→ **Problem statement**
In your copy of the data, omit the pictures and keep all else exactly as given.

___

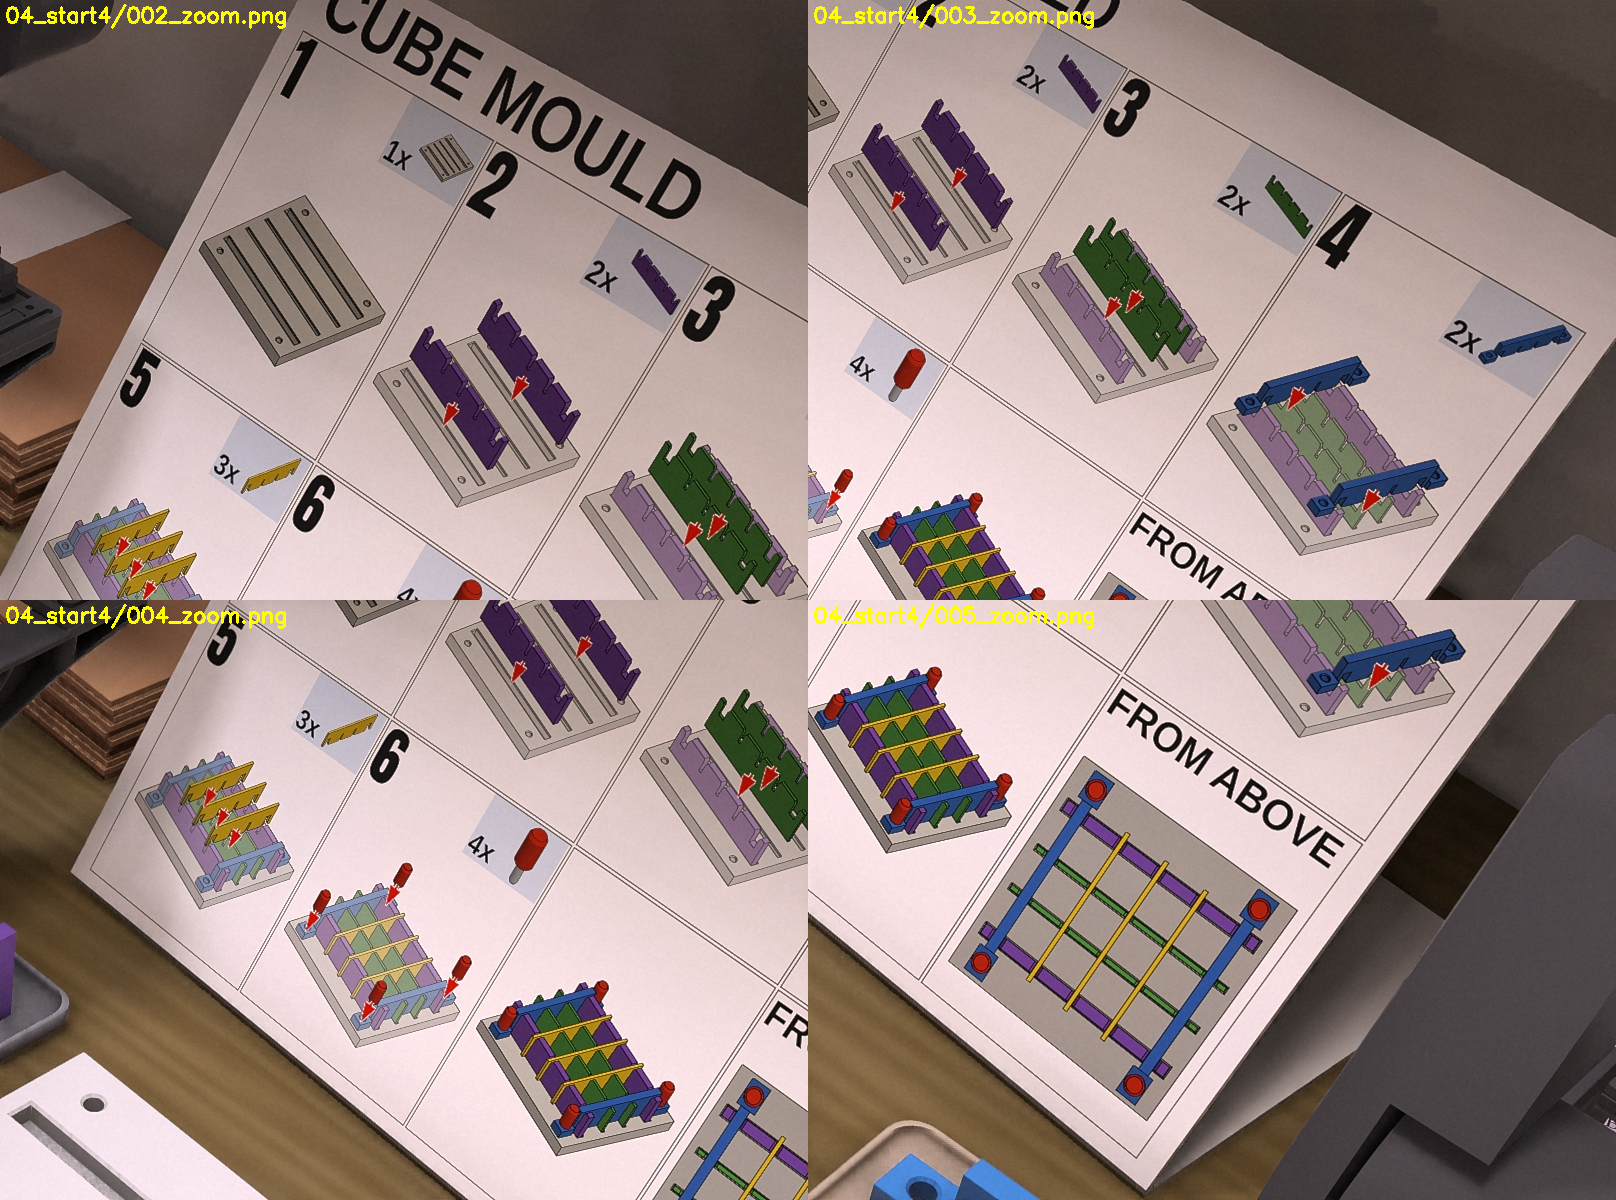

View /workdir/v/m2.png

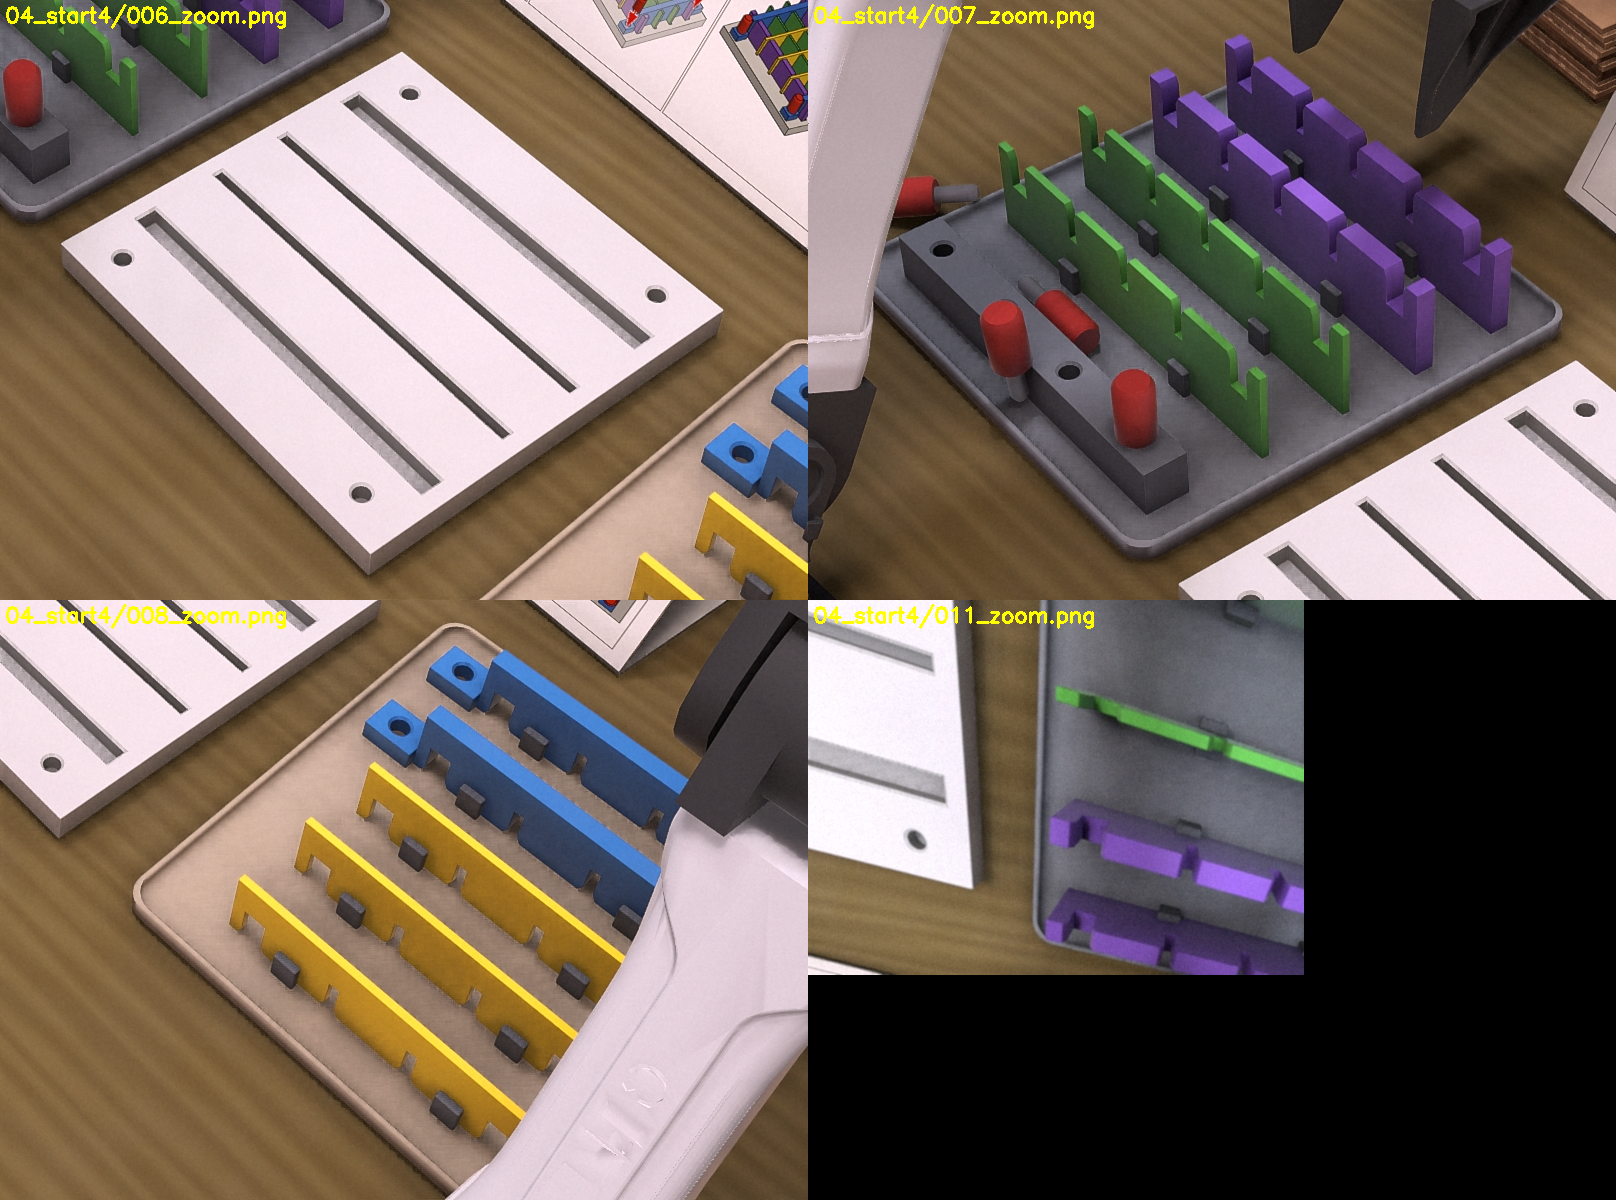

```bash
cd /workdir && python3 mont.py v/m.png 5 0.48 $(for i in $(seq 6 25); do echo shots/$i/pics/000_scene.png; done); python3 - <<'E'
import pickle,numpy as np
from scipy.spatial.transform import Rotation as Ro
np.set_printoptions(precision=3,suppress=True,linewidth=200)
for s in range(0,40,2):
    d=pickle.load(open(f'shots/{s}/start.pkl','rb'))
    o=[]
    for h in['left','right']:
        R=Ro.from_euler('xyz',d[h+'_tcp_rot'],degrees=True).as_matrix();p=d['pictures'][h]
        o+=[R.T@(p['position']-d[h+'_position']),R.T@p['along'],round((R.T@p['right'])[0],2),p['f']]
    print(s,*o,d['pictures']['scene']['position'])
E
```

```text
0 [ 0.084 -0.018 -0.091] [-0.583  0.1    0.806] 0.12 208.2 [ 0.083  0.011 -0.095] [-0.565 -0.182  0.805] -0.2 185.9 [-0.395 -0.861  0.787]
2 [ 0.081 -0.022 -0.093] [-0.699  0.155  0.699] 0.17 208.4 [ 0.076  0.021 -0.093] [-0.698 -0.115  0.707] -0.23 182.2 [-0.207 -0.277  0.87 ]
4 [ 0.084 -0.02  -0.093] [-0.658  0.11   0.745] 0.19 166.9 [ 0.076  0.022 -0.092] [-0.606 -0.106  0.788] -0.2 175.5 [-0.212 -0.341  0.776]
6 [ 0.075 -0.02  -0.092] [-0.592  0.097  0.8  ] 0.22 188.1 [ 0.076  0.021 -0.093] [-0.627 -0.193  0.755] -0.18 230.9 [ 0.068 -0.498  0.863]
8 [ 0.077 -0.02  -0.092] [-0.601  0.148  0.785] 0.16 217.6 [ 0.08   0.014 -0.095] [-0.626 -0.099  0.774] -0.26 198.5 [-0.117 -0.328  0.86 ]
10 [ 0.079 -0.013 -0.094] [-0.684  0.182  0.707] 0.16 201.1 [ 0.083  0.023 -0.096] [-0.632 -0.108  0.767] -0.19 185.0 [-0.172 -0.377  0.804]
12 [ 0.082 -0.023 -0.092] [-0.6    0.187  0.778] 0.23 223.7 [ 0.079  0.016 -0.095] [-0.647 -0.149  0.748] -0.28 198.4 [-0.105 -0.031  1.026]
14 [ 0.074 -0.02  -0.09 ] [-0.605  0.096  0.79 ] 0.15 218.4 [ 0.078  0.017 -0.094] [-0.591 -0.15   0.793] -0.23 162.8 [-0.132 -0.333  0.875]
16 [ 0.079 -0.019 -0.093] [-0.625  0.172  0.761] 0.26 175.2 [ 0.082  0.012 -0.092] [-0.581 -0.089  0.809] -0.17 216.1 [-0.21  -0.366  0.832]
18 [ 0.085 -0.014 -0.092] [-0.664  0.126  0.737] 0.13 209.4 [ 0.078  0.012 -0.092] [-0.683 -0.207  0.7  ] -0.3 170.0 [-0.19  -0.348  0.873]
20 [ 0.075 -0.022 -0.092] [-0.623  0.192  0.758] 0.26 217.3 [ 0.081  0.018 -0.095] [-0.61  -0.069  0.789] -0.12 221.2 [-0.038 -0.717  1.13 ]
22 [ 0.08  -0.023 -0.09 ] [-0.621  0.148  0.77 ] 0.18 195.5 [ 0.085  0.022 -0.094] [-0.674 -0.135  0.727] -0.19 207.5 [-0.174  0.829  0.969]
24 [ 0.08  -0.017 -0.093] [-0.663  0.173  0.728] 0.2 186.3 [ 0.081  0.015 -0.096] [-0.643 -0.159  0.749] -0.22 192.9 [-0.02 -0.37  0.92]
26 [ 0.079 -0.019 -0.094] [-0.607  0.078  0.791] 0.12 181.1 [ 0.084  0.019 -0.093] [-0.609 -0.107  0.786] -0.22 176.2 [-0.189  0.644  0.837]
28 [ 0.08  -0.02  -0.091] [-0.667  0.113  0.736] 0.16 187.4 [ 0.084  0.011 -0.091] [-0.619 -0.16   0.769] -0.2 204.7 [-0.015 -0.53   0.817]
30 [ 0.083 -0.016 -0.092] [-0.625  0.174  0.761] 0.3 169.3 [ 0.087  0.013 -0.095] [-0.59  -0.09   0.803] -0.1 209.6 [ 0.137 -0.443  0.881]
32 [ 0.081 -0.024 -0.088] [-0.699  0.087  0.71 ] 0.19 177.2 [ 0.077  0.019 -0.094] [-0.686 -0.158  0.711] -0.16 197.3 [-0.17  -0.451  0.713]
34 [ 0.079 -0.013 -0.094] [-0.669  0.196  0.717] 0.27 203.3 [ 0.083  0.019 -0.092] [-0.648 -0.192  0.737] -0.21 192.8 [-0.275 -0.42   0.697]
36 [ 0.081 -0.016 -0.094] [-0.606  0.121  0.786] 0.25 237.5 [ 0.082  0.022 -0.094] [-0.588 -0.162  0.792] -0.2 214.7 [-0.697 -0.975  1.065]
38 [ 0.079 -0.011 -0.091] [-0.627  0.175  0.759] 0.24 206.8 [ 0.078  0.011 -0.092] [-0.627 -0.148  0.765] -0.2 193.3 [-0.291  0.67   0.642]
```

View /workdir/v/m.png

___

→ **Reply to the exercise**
View /workdir/v/m2.png


```bash
cd /workdir && python3 mont.py v/m.png 5 0.48 $(for i in $(seq 6 25); do echo shots/$i/pics/000_scene.png; done); python3 - <<'E'
import pickle,numpy as np
from scipy.spatial.transform import Rotation as Ro
np.set_printoptions(precision=3,suppress=True,linewidth=200)
for s in range(0,40,2):
    d=pickle.load(open(f'shots/{s}/start.pkl','rb'))
    o=[]
    for h in['left','right']:
        R=Ro.from_euler('xyz',d[h+'_tcp_rot'],degrees=True).as_matrix();p=d['pictures'][h]
        o+=[R.T@(p['position']-d[h+'_position']),R.T@p['along'],round((R.T@p['right'])[0],2),p['f']]
    print(s,*o,d['pictures']['scene']['position'])
E
```

```text
0 [ 0.084 -0.018 -0.091] [-0.583  0.1    0.806] 0.12 208.2 [ 0.083  0.011 -0.095] [-0.565 -0.182  0.805] -0.2 185.9 [-0.395 -0.861  0.787]
2 [ 0.081 -0.022 -0.093] [-0.699  0.155  0.699] 0.17 208.4 [ 0.076  0.021 -0.093] [-0.698 -0.115  0.707] -0.23 182.2 [-0.207 -0.277  0.87 ]
4 [ 0.084 -0.02  -0.093] [-0.658  0.11   0.745] 0.19 166.9 [ 0.076  0.022 -0.092] [-0.606 -0.106  0.788] -0.2 175.5 [-0.212 -0.341  0.776]
6 [ 0.075 -0.02  -0.092] [-0.592  0.097  0.8  ] 0.22 188.1 [ 0.076  0.021 -0.093] [-0.627 -0.193  0.755] -0.18 230.9 [ 0.068 -0.498  0.863]
8 [ 0.077 -0.02  -0.092] [-0.601  0.148  0.785] 0.16 217.6 [ 0.08   0.014 -0.095] [-0.626 -0.099  0.774] -0.26 198.5 [-0.117 -0.328  0.86 ]
10 [ 0.079 -0.013 -0.094] [-0.684  0.182  0.707] 0.16 201.1 [ 0.083  0.023 -0.096] [-0.632 -0.108  0.767] -0.19 185.0 [-0.172 -0.377  0.804]
12 [ 0.082 -0.023 -0.092] [-0.6    0.187  0.778] 0.23 223.7 [ 0.079  0.016 -0.095] [-0.647 -0.149  0.748] -0.28 198.4 [-0.105 -0.031  1.026]
14 [ 0.074 -0.02  -0.09 ] [-0.605  0.096  0.79 ] 0.15 218.4 [ 0.078  0.017 -0.094] [-0.591 -0.15   0.793] -0.23 162.8 [-0.132 -0.333  0.875]
16 [ 0.079 -0.019 -0.093] [-0.625  0.172  0.761] 0.26 175.2 [ 0.082  0.012 -0.092] [-0.581 -0.089  0.809] -0.17 216.1 [-0.21  -0.366  0.832]
18 [ 0.085 -0.014 -0.092] [-0.664  0.126  0.737] 0.13 209.4 [ 0.078  0.012 -0.092] [-0.683 -0.207  0.7  ] -0.3 170.0 [-0.19  -0.348  0.873]
20 [ 0.075 -0.022 -0.092] [-0.623  0.192  0.758] 0.26 217.3 [ 0.081  0.018 -0.095] [-0.61  -0.069  0.789] -0.12 221.2 [-0.038 -0.717  1.13 ]
22 [ 0.08  -0.023 -0.09 ] [-0.621  0.148  0.77 ] 0.18 195.5 [ 0.085  0.022 -0.094] [-0.674 -0.135  0.727] -0.19 207.5 [-0.174  0.829  0.969]
24 [ 0.08  -0.017 -0.093] [-0.663  0.173  0.728] 0.2 186.3 [ 0.081  0.015 -0.096] [-0.643 -0.159  0.749] -0.22 192.9 [-0.02 -0.37  0.92]
26 [ 0.079 -0.019 -0.094] [-0.607  0.078  0.791] 0.12 181.1 [ 0.084  0.019 -0.093] [-0.609 -0.107  0.786] -0.22 176.2 [-0.189  0.644  0.837]
28 [ 0.08  -0.02  -0.091] [-0.667  0.113  0.736] 0.16 187.4 [ 0.084  0.011 -0.091] [-0.619 -0.16   0.769] -0.2 204.7 [-0.015 -0.53   0.817]
30 [ 0.083 -0.016 -0.092] [-0.625  0.174  0.761] 0.3 169.3 [ 0.087  0.013 -0.095] [-0.59  -0.09   0.803] -0.1 209.6 [ 0.137 -0.443  0.881]
32 [ 0.081 -0.024 -0.088] [-0.699  0.087  0.71 ] 0.19 177.2 [ 0.077  0.019 -0.094] [-0.686 -0.158  0.711] -0.16 197.3 [-0.17  -0.451  0.713]
34 [ 0.079 -0.013 -0.094] [-0.669  0.196  0.717] 0.27 203.3 [ 0.083  0.019 -0.092] [-0.648 -0.192  0.737] -0.21 192.8 [-0.275 -0.42   0.697]
36 [ 0.081 -0.016 -0.094] [-0.606  0.121  0.786] 0.25 237.5 [ 0.082  0.022 -0.094] [-0.588 -0.162  0.792] -0.2 214.7 [-0.697 -0.975  1.065]
38 [ 0.079 -0.011 -0.091] [-0.627  0.175  0.759] 0.24 206.8 [ 0.078  0.011 -0.092] [-0.627 -0.148  0.765] -0.2 193.3 [-0.291  0.67   0.642]
```

View /workdir/v/m.png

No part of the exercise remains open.